Monday, 6 February 2017

Marfan Syndrome | My Story Pt.1

This month is Marfan Syndrome Awareness Month and I've been busy for weeks preparing for it but whilst I was brainstorming I realised that I had never actually told my full Marfan story on here. You've heard bits and pieces about my recent experiences with surgery, chronic pain and disability but I've never actually told my story from the beginning. Since it's awareness month this is probably the best time to do it! I was going to just do one post but turns out my story is quite long so I've had to split it in half, still though you might want to grab a cuppa and some biscuits for this post, it's going to be a long one.

For those of you who have never read a post about Marfan on my blog before here's just a little about the condition, but I'd also recommend reading my information page about it.
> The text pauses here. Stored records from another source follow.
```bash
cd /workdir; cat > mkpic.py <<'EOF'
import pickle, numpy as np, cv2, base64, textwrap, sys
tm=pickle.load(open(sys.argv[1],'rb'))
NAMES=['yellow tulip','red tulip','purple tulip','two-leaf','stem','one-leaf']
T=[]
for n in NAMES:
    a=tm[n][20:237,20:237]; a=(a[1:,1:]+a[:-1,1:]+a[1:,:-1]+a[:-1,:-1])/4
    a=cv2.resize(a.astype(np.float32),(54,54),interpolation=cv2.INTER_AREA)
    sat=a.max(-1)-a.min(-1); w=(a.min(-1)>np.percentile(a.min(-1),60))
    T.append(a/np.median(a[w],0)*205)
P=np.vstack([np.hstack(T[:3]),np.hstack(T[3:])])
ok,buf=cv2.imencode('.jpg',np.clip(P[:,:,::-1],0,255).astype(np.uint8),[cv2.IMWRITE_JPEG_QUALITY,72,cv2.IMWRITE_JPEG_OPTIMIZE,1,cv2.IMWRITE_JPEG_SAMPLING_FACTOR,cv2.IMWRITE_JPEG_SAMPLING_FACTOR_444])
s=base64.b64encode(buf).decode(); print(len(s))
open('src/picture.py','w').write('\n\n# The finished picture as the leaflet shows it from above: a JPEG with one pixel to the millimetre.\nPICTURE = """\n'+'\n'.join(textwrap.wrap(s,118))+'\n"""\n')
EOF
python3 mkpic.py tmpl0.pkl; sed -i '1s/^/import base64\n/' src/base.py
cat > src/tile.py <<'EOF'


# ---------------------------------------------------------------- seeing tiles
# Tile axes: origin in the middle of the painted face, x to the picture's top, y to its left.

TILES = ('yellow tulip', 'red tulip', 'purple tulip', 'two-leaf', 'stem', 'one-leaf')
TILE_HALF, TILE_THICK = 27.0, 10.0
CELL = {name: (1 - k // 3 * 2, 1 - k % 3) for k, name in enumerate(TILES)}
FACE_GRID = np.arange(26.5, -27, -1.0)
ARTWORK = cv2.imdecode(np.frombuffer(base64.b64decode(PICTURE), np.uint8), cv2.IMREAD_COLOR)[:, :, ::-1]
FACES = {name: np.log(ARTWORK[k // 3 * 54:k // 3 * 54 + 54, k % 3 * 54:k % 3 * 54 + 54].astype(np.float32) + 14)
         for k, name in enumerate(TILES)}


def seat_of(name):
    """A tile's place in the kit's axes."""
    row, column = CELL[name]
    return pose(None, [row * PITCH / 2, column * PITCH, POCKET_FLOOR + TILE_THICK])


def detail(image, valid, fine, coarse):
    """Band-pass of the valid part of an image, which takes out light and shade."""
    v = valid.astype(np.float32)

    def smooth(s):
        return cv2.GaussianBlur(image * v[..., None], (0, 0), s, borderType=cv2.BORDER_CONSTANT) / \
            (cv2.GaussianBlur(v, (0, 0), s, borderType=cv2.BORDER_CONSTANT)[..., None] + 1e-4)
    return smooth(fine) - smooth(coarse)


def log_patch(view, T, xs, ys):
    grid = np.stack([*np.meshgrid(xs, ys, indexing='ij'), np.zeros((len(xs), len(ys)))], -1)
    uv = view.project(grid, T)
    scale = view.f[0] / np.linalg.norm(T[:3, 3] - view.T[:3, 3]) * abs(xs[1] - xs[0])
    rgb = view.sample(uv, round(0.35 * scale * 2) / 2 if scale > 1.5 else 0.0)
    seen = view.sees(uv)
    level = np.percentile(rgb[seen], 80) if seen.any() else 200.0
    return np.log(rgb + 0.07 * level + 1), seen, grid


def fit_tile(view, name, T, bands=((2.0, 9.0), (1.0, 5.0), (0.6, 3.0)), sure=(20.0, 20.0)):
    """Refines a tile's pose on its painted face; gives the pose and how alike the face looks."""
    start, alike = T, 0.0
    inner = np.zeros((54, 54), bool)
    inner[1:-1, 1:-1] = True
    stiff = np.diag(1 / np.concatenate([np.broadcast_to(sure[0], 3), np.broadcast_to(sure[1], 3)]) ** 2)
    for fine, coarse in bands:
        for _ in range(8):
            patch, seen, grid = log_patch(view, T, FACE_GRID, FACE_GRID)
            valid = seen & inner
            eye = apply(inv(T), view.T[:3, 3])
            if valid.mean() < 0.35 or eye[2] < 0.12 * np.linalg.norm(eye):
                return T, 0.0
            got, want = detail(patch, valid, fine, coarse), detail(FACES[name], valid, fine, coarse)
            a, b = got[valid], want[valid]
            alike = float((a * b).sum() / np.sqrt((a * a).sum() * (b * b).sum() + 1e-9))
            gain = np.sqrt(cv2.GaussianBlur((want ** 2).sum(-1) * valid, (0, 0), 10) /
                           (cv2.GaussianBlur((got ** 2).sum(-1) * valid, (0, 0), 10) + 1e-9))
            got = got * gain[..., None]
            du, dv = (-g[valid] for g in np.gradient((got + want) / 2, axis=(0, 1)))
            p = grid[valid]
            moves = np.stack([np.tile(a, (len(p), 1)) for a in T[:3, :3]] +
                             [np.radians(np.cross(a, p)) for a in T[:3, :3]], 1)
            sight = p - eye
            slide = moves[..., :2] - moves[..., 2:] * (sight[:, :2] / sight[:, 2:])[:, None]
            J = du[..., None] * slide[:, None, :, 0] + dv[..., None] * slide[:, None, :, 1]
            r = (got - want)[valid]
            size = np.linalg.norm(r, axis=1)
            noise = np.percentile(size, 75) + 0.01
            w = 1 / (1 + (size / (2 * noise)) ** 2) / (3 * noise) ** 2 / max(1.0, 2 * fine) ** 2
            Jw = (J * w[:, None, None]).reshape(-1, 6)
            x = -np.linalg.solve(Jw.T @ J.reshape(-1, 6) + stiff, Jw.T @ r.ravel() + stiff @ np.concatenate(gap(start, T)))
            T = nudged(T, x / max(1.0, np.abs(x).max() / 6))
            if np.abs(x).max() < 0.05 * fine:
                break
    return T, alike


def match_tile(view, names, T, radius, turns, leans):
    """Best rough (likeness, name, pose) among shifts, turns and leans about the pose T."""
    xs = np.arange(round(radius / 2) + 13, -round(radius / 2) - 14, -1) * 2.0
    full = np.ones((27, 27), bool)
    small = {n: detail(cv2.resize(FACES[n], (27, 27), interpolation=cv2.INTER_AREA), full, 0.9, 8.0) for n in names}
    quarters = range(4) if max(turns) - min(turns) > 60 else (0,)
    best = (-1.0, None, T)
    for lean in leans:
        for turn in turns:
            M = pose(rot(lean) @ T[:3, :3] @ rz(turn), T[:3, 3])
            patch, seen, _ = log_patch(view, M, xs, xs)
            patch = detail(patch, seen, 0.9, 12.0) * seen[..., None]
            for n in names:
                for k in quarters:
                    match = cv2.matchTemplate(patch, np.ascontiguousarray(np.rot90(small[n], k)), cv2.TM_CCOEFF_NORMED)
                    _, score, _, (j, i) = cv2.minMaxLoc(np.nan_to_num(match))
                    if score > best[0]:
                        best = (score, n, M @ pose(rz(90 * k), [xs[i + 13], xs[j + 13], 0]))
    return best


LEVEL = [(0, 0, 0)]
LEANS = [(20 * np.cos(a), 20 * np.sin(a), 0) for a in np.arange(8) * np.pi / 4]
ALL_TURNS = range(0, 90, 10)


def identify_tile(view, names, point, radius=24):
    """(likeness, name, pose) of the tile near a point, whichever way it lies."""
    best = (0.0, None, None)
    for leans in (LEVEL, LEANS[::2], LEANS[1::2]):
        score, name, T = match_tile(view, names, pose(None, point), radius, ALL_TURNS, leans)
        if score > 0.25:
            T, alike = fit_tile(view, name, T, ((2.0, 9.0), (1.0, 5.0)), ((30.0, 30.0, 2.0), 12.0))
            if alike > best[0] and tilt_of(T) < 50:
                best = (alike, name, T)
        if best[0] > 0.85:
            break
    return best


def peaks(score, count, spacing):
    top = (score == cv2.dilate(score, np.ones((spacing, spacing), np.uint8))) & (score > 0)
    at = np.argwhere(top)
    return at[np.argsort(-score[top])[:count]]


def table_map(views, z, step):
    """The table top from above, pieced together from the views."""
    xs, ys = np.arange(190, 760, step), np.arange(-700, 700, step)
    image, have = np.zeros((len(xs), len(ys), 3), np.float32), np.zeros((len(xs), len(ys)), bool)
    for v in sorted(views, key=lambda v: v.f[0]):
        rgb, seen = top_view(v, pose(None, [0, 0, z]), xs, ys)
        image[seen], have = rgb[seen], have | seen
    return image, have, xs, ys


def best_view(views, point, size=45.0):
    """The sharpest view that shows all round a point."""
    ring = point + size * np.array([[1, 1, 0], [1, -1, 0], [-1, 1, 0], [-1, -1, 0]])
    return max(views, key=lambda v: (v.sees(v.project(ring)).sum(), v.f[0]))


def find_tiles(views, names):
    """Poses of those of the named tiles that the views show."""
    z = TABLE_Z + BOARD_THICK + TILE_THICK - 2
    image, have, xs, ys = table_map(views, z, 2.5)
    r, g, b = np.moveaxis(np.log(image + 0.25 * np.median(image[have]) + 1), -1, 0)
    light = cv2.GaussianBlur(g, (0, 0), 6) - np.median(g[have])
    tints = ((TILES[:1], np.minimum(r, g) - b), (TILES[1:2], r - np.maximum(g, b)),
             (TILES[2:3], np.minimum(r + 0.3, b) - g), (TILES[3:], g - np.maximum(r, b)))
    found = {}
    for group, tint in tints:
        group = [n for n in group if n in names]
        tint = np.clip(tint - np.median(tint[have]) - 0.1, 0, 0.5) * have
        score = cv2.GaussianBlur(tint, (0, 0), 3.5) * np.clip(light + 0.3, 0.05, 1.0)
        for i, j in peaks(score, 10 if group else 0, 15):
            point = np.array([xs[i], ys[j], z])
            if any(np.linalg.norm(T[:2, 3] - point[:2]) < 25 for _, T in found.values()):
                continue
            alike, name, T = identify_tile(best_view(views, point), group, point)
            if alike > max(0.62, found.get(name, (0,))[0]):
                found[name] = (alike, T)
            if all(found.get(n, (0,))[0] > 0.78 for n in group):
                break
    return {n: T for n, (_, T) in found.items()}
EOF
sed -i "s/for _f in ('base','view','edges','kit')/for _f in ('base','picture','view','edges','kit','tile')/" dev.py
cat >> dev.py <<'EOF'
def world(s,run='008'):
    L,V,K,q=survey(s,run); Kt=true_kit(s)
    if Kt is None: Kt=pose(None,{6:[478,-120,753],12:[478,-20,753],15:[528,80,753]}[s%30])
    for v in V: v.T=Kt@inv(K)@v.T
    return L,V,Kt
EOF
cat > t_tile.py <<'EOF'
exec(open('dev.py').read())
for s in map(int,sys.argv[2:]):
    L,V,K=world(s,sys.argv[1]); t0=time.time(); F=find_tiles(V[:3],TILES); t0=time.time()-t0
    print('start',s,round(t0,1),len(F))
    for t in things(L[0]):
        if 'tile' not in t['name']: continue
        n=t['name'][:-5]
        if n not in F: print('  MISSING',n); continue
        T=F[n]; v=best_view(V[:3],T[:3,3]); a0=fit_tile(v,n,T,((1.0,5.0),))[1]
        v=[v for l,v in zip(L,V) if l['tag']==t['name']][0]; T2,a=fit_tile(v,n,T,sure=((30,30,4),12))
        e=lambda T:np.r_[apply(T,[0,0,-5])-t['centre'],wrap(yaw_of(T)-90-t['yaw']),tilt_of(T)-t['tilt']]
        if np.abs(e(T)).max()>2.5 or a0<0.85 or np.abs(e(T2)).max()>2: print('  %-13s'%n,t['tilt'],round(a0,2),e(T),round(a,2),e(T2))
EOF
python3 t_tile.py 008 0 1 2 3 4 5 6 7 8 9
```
Marfan Syndrome is a rare genetic connective tissue disorder that can affect the whole body, everything from the heart to the joints. The connective tissues in Marfan are too stretchy and these can lead to a whole host of problems, including life threatening heart abnormalities. Some of the signs and symptoms of the condition include being tall and slim with long arms, legs and fingers, having hypermobile joints, scoliosis, aortic aneurysms, skeletal & breastbone deformities and eye problems such as lens dislocation and early glaucoma and cataracts.

I was diagnosed with Marfan Syndrome as a baby but my Mum says that she was pretty sure that I had it before I was even born due to seeing my long arms and legs on ultrasound scans. She knew she had Marfan because she had inherited it from her Father who unfortunately passed away when she was just 7 years old, he died from an aortic dissection which is a problem associated with Marfan Syndrome. Her brother also had the condition but again he passed away from aortic dissection when he was young as well.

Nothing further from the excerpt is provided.